Mossman, Douglas Area

The Wet Tropics World Heritage property extends from Townsville to Cooktown on the north-east coast of Queensland and covers almost 900,000 hectares. The area is a region of spectacular scenery with fast-flowing rivers, deep gorges, numerous waterfalls and mountain summits providing expansive rainforest views.

One of the largest rainforest wilderness areas in Australia centres around the Daintree River Valley. This is the only area in the world where two World Heritage listed areas meet, the rainforest grows right down to the fringing World Heritage listed Great Barrier Reef. The area includes the following:
- Daintree National Park
- Barron Gorge National Park
- Wooroonooran National Park

Many different opportunities are provided that allow visitors to experience the Wet Tropics, including luxury accommodation nestled in rainforest; four-wheel-drive tours; bird and crocodile spotting tours. Extensive bushwalking options include the Wet Tropics Great Walk, one of Queensland’s new world-class long distance walking tracks. It extends for 110km highlighting the natural and cultural features of this unique area.
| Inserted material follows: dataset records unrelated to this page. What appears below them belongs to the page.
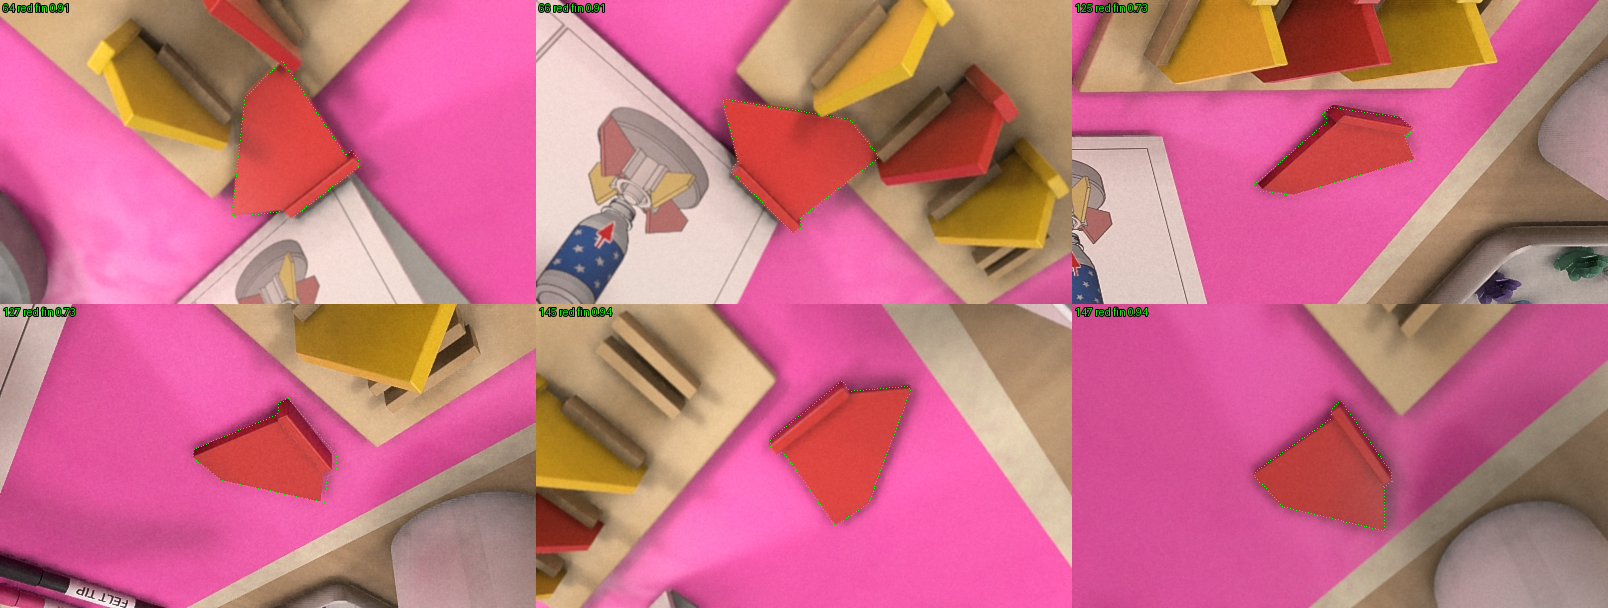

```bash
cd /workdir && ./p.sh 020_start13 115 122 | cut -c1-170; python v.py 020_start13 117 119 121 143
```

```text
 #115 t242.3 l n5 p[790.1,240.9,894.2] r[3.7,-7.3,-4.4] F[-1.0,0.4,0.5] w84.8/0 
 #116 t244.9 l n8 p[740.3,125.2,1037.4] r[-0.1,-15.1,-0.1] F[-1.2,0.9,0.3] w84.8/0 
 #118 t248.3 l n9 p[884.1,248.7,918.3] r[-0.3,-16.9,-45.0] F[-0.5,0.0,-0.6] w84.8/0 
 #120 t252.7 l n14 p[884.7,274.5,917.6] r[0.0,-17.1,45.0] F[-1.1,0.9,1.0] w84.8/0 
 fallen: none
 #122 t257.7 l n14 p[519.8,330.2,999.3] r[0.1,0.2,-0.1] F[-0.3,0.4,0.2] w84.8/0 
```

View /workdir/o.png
The Wet Tropics is home to 30 percent of Australia’s marsupial species, including the small musky rat-kangaroo, which is the most primitive surviving kangaroo species.
The Wet Tropics also provides habitat for numerous endemic species of both fauna and flora. There are at least 390 species of plants that can be classified as rare or very restricted and of these, 74 are regarded as threatened.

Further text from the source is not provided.